Study shows biodiversity loss can modify carbon and nutrient cycling in forest ecosystems

Researchers have shed new light on the association between the diversity of plants in forests and the diversity of microorganisms, like fungi and bacteria, involved in their decay.

Leaf litter. Image Credit: Léa Beaumelle.

The decomposition of plant litter is a key ecosystem function, connecting plant biomass to carbon stocks in the atmosphere and soil, and discharging nutrients such as phosphorus and nitrogen that have an impact on the biodiversity of soil.

Two latest independent studies have reported how the biodiversity of plants affects the decomposition processes and how it could help estimate the potential loss of species and their impact on the forest ecosystems. The two studies were recently published in the eLife journal.

For the first study, scientists from China and France examined the association between the diversity of plant litter and its decomposition over 65 field studies conducted in forests worldwide.

According to the study results, the decomposition of plants is faster when litter is made up of more than one species. This was specifically evident in forests with mild temperatures, but was more variable in other forest settings.

We also found that plant diversity accelerated the release of nitrogen, but not phosphorus, potentially indicating a shift in ecosystem nutrient limitation caused by a change in biodiversity. This discovery was again clear for temperate forests, but still needs confirmation for boreal, Mediterranean, subtropical and tropical forests that are currently limited on data.”

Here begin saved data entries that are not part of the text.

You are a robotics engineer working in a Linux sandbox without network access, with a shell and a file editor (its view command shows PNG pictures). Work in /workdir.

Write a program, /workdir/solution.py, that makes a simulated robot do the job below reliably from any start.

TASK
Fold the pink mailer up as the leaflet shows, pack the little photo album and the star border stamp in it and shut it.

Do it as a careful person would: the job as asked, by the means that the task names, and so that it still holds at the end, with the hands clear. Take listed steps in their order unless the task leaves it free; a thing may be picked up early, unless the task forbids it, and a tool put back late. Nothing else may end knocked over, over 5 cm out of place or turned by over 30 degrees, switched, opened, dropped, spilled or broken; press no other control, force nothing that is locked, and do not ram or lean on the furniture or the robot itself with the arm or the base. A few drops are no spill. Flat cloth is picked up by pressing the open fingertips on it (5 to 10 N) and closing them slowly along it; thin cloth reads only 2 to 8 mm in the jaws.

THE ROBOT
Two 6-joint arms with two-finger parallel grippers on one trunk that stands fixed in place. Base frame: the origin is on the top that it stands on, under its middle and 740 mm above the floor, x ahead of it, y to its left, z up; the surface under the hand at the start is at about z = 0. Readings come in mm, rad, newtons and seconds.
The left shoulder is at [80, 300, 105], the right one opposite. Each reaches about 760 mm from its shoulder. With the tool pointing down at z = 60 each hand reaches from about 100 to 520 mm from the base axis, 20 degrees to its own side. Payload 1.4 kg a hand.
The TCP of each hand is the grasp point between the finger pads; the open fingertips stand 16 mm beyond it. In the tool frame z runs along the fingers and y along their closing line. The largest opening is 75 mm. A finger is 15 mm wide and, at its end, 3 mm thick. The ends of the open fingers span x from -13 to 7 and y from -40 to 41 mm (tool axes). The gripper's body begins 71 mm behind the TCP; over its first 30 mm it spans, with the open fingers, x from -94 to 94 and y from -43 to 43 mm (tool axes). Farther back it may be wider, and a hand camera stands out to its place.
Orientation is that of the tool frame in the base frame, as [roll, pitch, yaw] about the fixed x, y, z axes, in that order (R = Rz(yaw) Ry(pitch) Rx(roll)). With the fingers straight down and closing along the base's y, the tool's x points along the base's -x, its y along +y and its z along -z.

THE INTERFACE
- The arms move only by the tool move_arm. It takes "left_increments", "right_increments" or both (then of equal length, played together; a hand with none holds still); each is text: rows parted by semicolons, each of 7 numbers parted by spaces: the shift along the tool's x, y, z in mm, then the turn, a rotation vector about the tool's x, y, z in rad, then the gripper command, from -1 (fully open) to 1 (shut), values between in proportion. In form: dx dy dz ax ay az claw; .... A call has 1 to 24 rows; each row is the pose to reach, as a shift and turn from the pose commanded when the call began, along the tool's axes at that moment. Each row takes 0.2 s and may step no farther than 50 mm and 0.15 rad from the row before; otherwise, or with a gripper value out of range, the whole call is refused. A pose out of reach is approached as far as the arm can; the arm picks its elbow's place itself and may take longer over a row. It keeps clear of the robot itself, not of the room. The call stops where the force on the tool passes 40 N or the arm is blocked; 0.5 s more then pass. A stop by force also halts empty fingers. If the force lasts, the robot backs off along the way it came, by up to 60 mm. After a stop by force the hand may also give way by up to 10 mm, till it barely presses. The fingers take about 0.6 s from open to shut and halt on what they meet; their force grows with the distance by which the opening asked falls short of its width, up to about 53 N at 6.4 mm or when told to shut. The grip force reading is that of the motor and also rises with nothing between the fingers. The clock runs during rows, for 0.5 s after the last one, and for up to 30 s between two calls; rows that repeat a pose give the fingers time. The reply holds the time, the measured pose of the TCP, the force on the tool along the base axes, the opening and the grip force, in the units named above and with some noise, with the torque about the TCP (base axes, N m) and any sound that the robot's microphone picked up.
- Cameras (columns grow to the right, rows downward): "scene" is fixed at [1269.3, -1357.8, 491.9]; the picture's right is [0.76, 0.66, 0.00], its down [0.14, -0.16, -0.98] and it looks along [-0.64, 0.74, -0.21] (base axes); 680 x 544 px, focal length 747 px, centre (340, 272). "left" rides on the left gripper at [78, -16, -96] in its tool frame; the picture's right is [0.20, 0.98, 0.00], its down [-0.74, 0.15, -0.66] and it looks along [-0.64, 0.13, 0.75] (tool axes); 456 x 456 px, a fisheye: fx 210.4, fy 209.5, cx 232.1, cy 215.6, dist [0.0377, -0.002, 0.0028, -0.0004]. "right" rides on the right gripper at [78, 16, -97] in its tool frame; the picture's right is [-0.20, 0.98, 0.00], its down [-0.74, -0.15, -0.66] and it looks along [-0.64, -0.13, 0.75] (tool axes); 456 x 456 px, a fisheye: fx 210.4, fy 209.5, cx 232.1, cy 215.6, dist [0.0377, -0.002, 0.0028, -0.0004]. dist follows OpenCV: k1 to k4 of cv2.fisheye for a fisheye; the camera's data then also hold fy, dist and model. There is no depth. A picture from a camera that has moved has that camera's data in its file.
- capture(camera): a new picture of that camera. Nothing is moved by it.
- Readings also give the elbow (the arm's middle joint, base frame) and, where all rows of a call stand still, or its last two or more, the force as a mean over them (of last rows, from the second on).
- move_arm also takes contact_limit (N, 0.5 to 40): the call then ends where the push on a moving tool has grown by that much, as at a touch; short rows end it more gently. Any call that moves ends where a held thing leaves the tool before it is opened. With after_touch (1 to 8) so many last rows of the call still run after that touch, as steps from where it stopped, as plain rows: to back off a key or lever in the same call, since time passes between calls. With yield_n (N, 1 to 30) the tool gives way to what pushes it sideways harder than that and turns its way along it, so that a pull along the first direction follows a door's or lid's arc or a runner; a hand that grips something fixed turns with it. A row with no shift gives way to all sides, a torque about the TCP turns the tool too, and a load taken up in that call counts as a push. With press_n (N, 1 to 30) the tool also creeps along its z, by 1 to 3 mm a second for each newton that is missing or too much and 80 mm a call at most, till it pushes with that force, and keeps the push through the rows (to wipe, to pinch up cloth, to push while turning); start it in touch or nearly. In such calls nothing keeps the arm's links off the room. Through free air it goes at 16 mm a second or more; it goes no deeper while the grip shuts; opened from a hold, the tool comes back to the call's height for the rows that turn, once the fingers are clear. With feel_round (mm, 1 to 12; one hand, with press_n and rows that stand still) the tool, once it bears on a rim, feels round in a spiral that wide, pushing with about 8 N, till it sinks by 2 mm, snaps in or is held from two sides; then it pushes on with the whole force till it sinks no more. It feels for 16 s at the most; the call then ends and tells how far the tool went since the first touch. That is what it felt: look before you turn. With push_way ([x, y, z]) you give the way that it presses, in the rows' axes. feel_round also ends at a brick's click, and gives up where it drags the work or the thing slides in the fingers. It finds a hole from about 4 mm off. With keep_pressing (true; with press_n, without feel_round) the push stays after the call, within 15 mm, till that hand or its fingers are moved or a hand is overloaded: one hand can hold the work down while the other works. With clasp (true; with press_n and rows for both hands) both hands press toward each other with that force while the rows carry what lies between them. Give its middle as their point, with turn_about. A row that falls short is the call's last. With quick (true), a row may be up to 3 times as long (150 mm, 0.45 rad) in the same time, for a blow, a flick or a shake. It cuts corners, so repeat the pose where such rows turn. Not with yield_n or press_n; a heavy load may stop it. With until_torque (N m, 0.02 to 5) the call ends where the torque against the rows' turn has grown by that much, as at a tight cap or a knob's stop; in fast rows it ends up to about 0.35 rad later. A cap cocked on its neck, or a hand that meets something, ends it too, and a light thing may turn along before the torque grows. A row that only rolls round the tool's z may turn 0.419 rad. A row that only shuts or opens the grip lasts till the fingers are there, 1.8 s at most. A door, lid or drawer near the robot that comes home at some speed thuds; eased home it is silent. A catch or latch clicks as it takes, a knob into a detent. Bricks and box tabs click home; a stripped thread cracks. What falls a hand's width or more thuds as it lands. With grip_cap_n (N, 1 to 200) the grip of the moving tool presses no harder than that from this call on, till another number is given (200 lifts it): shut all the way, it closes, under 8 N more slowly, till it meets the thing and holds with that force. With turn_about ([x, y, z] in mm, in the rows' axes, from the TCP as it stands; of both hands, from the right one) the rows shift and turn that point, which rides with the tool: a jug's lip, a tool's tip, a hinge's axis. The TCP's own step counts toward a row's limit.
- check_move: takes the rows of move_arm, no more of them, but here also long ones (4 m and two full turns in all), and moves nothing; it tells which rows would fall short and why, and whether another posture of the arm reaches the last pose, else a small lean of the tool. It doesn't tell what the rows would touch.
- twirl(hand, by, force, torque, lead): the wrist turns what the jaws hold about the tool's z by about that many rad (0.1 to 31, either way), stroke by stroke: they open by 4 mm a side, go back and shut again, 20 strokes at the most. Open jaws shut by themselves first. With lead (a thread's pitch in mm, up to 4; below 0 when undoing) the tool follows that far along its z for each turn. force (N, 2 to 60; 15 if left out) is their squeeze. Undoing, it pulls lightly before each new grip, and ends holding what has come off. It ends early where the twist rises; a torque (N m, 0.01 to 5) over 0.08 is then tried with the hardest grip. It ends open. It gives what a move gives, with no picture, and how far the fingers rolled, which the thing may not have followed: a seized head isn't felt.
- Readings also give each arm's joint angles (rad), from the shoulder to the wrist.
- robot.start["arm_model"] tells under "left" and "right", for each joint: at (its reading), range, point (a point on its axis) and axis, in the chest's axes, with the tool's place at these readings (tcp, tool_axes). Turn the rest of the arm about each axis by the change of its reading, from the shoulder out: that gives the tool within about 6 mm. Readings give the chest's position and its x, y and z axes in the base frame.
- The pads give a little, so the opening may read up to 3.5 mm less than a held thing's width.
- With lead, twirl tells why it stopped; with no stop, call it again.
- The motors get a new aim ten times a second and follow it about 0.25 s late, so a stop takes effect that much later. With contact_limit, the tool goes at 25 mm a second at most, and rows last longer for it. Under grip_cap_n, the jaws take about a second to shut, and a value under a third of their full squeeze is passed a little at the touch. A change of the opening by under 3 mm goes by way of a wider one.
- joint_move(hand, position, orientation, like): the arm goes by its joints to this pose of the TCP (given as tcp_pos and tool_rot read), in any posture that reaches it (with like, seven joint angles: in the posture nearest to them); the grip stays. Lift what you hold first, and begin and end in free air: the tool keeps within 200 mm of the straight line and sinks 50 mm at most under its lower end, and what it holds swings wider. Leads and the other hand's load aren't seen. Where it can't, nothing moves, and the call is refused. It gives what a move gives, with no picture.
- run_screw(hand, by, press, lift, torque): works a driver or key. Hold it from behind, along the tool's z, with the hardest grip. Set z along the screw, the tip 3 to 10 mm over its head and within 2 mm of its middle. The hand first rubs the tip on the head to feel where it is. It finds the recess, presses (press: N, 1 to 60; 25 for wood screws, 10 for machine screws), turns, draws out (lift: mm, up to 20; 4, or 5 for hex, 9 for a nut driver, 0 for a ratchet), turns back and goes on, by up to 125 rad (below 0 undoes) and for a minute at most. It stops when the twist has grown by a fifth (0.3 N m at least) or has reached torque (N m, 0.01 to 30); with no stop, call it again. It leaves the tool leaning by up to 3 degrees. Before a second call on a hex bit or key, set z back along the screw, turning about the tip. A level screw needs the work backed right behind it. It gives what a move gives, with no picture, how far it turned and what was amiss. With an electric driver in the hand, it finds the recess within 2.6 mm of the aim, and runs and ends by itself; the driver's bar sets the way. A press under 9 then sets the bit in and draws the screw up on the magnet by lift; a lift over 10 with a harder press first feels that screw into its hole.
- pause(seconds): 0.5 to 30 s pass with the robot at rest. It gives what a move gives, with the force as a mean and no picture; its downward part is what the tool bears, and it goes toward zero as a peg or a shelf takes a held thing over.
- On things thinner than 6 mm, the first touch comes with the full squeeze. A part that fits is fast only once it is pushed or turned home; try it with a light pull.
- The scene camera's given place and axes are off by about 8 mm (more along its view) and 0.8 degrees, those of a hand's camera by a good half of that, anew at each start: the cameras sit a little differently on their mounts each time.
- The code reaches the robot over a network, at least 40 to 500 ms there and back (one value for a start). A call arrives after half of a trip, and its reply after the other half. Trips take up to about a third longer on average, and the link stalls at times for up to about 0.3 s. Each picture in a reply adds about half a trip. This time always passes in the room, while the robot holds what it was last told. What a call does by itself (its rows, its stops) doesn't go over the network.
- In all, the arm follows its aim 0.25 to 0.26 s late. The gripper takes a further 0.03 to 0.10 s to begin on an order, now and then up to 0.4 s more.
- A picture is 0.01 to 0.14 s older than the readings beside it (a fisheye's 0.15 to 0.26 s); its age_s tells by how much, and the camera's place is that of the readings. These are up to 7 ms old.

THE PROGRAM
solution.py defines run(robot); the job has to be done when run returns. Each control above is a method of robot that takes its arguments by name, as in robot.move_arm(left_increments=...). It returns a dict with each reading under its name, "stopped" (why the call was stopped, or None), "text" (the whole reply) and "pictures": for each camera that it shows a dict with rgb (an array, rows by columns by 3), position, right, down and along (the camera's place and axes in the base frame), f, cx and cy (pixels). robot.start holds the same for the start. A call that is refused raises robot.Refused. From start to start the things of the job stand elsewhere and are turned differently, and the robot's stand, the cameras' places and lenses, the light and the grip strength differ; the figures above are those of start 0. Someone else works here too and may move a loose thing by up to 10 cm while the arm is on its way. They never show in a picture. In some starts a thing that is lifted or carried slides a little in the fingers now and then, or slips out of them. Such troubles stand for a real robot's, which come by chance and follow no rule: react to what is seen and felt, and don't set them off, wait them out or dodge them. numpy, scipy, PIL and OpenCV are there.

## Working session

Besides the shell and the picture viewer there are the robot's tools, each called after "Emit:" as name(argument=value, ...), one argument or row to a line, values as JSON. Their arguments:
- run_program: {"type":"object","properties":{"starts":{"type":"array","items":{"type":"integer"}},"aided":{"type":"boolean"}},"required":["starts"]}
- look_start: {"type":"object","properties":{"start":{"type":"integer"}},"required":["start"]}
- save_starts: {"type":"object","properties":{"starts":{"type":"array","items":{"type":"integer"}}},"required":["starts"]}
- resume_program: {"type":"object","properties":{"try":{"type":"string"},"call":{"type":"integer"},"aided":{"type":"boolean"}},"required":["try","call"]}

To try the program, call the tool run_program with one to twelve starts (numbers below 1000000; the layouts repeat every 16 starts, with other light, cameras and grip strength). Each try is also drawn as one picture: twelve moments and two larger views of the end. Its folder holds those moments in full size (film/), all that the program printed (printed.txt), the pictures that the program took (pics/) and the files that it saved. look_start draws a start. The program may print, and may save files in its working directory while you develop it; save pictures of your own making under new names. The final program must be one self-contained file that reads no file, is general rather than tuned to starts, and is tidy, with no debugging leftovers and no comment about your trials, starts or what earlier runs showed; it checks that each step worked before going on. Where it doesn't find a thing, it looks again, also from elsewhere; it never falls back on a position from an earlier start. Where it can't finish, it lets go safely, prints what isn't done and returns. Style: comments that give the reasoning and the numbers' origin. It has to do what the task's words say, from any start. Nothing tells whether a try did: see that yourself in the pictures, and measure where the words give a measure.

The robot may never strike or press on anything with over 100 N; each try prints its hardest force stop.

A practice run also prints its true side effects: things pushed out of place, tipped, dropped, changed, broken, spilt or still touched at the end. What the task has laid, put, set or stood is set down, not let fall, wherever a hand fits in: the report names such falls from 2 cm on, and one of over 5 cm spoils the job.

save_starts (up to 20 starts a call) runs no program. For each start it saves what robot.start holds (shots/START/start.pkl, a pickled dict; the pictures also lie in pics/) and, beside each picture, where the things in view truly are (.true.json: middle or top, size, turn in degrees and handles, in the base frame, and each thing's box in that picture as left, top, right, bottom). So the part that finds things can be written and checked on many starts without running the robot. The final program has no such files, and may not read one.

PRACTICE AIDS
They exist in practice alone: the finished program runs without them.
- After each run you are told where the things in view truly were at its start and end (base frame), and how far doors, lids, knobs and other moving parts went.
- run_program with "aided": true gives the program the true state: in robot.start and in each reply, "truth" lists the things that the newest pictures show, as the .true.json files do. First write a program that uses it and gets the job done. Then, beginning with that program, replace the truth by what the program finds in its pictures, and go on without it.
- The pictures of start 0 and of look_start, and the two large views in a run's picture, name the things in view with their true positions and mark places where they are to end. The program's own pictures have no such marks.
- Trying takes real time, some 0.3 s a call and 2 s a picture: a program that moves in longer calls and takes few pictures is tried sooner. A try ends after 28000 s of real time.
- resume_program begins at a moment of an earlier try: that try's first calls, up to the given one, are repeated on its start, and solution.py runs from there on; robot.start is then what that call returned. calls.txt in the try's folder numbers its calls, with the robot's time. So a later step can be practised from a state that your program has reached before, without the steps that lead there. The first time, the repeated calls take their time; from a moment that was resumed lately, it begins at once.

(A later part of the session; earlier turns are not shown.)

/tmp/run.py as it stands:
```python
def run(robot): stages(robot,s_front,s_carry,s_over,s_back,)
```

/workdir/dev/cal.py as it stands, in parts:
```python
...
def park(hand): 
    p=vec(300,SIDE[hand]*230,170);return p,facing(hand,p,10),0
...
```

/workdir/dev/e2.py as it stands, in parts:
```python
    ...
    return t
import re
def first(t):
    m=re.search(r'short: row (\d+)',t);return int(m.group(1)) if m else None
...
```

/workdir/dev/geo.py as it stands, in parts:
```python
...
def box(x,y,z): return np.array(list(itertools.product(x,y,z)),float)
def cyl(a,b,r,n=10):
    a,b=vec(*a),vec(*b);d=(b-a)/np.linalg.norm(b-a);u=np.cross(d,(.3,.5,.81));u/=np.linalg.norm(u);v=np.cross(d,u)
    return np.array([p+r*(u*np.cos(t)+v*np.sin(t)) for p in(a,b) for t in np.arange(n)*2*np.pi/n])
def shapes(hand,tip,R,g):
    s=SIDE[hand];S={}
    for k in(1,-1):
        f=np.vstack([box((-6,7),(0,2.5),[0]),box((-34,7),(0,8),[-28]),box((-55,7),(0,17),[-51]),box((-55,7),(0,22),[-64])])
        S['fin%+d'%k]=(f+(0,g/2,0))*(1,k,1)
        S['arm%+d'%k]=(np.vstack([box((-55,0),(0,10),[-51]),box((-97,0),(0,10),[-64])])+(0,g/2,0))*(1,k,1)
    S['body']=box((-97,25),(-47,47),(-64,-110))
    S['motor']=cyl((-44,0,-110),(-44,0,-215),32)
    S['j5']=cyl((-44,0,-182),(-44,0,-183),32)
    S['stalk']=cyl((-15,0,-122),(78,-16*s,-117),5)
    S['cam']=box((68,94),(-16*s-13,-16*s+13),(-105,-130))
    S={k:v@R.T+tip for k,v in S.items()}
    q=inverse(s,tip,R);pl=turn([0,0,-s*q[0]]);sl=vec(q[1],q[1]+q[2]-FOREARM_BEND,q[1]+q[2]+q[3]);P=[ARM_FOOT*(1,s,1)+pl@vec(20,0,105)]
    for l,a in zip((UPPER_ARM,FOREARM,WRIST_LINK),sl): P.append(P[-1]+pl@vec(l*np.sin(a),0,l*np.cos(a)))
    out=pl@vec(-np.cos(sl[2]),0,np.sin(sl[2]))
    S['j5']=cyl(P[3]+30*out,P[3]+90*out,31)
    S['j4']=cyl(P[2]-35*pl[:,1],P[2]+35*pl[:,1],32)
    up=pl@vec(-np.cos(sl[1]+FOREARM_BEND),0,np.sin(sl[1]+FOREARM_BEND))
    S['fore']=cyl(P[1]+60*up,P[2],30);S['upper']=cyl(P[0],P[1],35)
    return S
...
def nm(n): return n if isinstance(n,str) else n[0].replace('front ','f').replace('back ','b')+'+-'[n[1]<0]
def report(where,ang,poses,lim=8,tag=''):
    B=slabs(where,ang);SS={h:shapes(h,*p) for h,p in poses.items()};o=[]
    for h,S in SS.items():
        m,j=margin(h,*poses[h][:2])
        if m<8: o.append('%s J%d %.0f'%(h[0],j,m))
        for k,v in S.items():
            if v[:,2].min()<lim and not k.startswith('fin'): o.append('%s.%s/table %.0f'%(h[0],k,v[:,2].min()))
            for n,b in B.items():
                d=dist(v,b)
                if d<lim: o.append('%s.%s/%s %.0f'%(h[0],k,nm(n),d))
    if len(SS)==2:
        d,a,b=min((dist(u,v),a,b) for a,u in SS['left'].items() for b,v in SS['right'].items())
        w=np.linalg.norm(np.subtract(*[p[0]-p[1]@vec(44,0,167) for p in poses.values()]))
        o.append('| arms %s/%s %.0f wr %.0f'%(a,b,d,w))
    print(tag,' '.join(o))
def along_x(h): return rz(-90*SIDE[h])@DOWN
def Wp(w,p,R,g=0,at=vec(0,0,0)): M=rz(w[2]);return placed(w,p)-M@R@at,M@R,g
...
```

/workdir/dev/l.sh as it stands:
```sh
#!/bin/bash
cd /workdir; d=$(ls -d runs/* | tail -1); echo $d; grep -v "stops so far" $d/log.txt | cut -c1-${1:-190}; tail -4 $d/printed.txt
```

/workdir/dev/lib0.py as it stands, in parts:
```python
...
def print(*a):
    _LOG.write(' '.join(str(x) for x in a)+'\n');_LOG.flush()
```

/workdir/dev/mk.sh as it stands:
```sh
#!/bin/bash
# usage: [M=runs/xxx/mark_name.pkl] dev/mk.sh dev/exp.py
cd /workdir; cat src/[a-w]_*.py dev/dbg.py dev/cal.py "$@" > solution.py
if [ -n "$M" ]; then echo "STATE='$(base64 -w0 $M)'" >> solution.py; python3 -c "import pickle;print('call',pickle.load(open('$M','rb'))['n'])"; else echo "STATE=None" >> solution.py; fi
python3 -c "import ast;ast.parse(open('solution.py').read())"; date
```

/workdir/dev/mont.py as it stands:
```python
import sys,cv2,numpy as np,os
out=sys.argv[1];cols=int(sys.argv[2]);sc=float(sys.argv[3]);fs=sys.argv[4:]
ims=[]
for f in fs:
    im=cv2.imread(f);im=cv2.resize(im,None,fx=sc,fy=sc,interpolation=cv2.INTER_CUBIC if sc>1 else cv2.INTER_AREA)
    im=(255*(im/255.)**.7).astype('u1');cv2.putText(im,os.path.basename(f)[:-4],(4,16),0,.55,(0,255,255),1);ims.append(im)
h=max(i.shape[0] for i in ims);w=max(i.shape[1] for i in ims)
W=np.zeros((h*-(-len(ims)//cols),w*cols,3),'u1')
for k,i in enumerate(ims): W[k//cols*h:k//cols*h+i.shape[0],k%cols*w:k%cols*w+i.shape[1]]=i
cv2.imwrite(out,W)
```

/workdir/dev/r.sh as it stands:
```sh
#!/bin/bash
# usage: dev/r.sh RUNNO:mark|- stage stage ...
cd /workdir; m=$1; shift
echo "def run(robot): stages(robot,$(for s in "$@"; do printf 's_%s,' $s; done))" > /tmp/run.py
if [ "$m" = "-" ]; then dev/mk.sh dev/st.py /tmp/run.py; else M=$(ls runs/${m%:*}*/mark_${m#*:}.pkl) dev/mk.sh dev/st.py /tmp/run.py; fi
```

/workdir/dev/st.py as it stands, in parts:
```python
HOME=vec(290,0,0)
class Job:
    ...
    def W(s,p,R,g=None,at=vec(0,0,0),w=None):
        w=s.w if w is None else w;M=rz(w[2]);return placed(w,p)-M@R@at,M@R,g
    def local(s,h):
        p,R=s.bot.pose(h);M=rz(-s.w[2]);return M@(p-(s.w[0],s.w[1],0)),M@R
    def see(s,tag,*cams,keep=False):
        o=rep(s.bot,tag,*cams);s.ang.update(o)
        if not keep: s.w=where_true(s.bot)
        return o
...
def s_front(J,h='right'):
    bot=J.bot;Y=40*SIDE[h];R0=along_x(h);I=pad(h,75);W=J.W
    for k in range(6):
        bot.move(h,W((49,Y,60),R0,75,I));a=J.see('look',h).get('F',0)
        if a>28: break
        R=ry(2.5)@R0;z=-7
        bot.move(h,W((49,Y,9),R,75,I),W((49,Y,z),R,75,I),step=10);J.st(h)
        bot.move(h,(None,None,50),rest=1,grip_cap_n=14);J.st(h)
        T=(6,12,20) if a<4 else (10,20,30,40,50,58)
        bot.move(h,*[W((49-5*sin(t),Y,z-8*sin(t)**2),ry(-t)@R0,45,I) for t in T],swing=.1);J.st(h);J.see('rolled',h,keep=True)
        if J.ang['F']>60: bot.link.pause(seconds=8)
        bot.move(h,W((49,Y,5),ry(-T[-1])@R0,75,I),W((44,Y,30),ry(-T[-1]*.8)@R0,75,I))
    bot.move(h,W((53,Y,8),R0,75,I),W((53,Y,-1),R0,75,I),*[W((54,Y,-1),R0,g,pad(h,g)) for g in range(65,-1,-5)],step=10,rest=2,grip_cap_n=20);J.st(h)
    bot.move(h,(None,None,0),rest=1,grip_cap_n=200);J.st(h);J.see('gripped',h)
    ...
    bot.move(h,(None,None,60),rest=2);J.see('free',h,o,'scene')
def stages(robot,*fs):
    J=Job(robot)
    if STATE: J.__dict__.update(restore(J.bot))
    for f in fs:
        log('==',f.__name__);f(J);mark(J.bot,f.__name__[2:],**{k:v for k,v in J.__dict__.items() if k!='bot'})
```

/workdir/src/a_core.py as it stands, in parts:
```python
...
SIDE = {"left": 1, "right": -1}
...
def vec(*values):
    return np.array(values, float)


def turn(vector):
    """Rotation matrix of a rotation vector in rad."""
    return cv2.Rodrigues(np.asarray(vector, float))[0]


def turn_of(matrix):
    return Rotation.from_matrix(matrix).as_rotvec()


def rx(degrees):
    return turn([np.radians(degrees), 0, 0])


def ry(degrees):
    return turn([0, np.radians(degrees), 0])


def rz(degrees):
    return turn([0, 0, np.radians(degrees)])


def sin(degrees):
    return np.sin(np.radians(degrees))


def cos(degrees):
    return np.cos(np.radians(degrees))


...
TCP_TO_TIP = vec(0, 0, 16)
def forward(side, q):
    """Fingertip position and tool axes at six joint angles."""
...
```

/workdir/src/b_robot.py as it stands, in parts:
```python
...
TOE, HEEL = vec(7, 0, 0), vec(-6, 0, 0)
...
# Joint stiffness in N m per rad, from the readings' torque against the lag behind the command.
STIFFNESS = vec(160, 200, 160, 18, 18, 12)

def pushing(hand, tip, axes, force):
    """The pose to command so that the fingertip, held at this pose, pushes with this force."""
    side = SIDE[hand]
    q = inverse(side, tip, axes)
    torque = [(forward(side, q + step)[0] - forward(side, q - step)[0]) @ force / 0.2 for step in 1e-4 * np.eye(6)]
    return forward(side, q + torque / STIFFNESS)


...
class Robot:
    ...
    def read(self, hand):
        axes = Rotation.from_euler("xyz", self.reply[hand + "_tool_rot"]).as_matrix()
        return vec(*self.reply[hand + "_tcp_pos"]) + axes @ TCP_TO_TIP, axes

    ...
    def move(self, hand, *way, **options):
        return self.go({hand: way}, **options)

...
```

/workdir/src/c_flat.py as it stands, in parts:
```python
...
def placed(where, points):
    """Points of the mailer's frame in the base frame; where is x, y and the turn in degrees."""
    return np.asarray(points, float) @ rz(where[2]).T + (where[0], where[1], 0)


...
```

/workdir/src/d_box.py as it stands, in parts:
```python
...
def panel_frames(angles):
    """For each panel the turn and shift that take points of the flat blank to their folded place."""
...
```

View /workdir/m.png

Liang Kou, Study Co-First Author and Associate Professor, Institute of Geographic Sciences and Natural Resources Research, Chinese Academy of Sciences

Huimin Wang added, “Our results suggest that biodiversity loss will modify carbon and nutrient cycling in forest ecosystems.”

The potential impact of changes in litter diversity on carbon and nutrient cycling warrants particular attention in future studies, which would ideally integrate responses from decomposers for a better understanding of changes in carbon and nutrient cycling and the mechanisms driving them.”

Huimin Wang, Study Co-Senior Author and Professor, Institute of Geographic Sciences and Natural Resources Research, Chinese Academy of Sciences

The second study published in the eLife journal, performed by scientists from Germany and Belgium, points out the significant connections between decomposer diversity and plant litter, as well as demonstrates how these connections can be affected by human activity.

Industrial and agricultural activities can have detrimental effects on decomposer organisms. They release chemical stressors such as metals and pesticides, as well as nutrients, into soil and water. Chemical stressors and added nutrients modify decomposer communities by affecting their diversity, abundance and metabolism.”

Léa Beaumelle, Study First Author and Postdoctoral Researcher, German Centre for Integrative Biodiversity Research Halle-Jena-Leipzig, University of Leipzig

Earlier experiments performed under simple conditions have demonstrated that loss of biodiversity has adverse impacts on ecosystem processes. However, it is still unclear how these outcomes apply to real-world situations of changes in biodiversity.

Therefore, the scientists set out to find whether the responses of the decomposition of plant litter to chemical stressors and the added nutrients can be described by modifications in the decomposer diversity across ecosystems.

To achieve this, the researchers examined the outcomes of 69 independent research works that reported as many as 660 observations of the impacts of nutrient enrichment or chemical stressors on microbial and animal decomposers and the decomposition of plant litter.

The team observed that a decline in the abundance and diversity of decomposers explained the rates of reductions in plant decay under the effect of chemical stressors, but not the added nutrients. This implies that human activities reduce decomposer biodiversity, which subsequently causes considerable effects on the functions of the ecosystem.

Nico Eisenhauer, the study’s senior author, stated, “These findings could inform the design of suitable strategies to maintain biodiversity and ecosystem functioning.”

Eisenhauer is also the Head of Experimental Interaction Ecology at the German Centre for Integrative Biodiversity Research (iDiv) Halle-Jena-Leipzig, University of Leipzig.

“But they also show that these strategies must take human activities into account and cannot rely solely on improving biodiversity alone,” Eisenhauer concluded.